Reviewing financial plans–no time like the present

The 2020s mark the third decade of a third industrial revolution in the global economy, and massive capital investment and efficiency improvements are necessarily underway. The financial presumptions used in 2030 are likely to look very different than those of 2020.

Most households and businesses are ill-prepared for the changes afoot. This is true of Canadians, in particular, who have spent the past twenty years saving little and borrowing crippling amounts of debt to fund consumption and increasingly unaffordable shelter.

Expansion, mergers and the accumulation of uneconomical assets has continued so long as more cheap debt could be added.  In the process, consumption has driven about 60% of Canadian economic growth over the last decade, while productivity slumped, and output per capita has flatlined.   Now loans are harder to find, and defaults are predictably leaping.

At the same time, thirty years of shareholder-first policies, falling corporate tax rates and lax accountability worldwide, have left massive holes in the coffers of critical institutions and government services. Historically, when monetary and regulatory conditions cannot get any laxer, the pendulum starts to swing the other way.  Already, new financial disclosure rules and increasing producer responsibility for waste and harmful by-products are starting to bite–and this is only just getting started.

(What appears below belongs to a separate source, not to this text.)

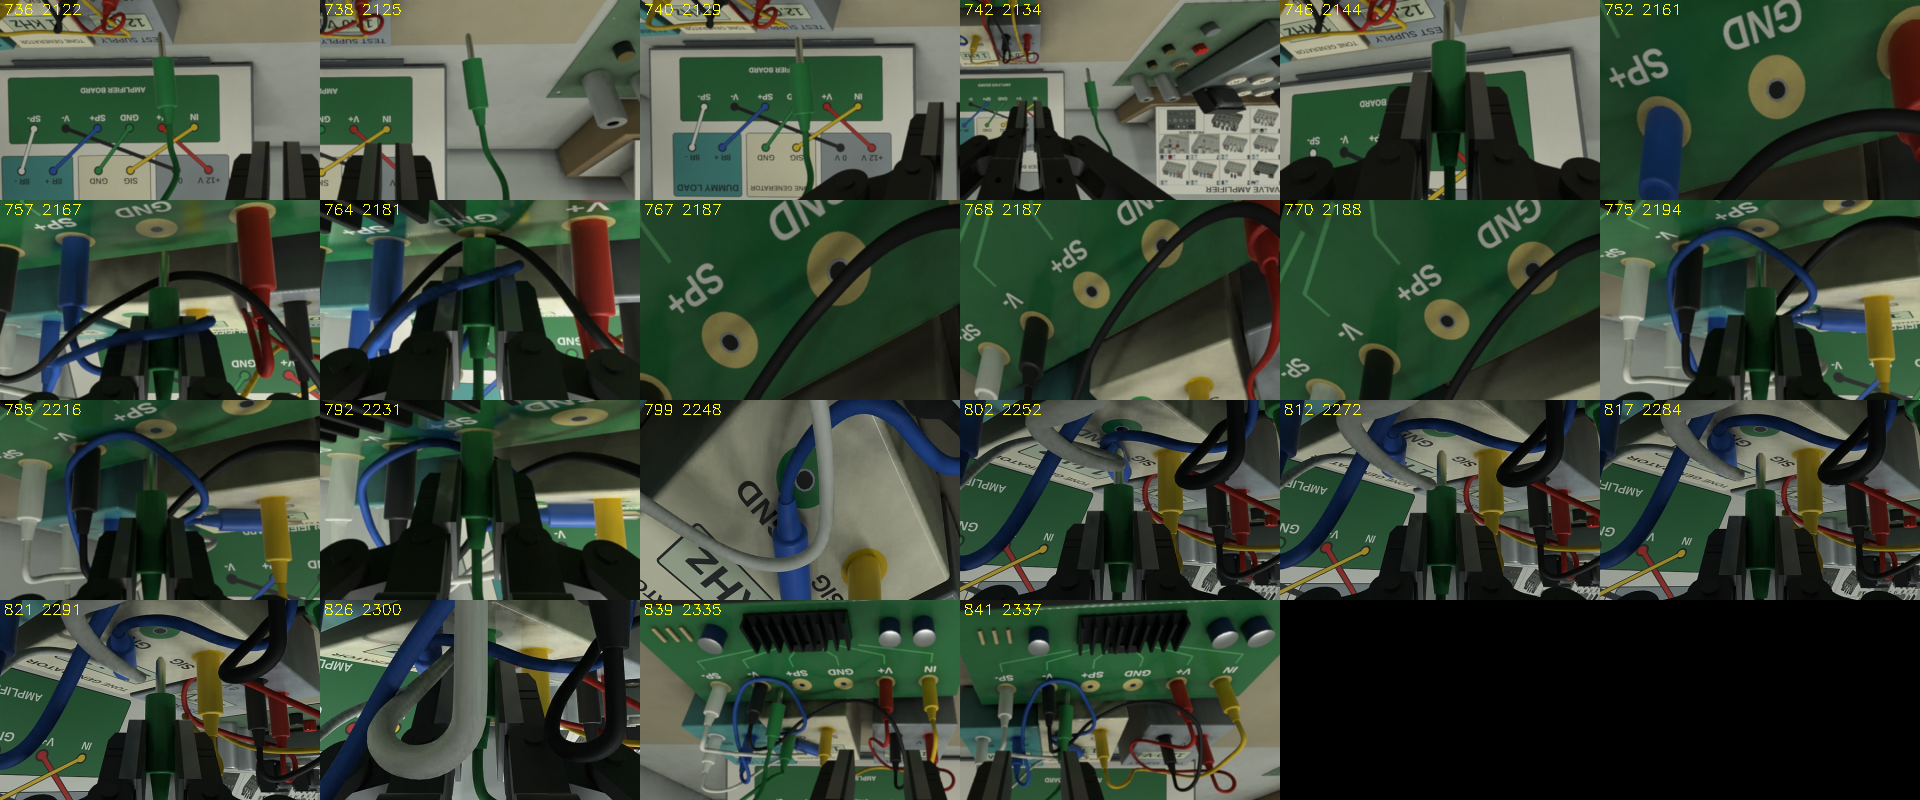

Financial realism is wildly out of favour today.  If only blind-optimism and ignoring math worked indefinitely.  The fact is that even while equity and corporate bond prices have rallied to record valuations, 2020 begins with unprecedented deficits and unfunded liabilities.  The next bear market will make capital holes much worse.

Conventional wisdom asserts that long-standing historically informative investment measurements are now irrelevant artifacts and that the price we pay for future cash flows no longer matters when deciding what and when to buy. This highlights just how far from reality participants now abide. If valuations are irrelevant, then what are we to bank on, momentum? Luck? More central bank bailouts? You call this investing?

Where misplaced confidence and fear of missing out (‘FOMO’) prevent today’s holders from selling, the truth is that most never will–until they are forced by crashing prices, margin calls, panic, ETF sales and mutual fund redemptions as the masses liquidate and flee once more.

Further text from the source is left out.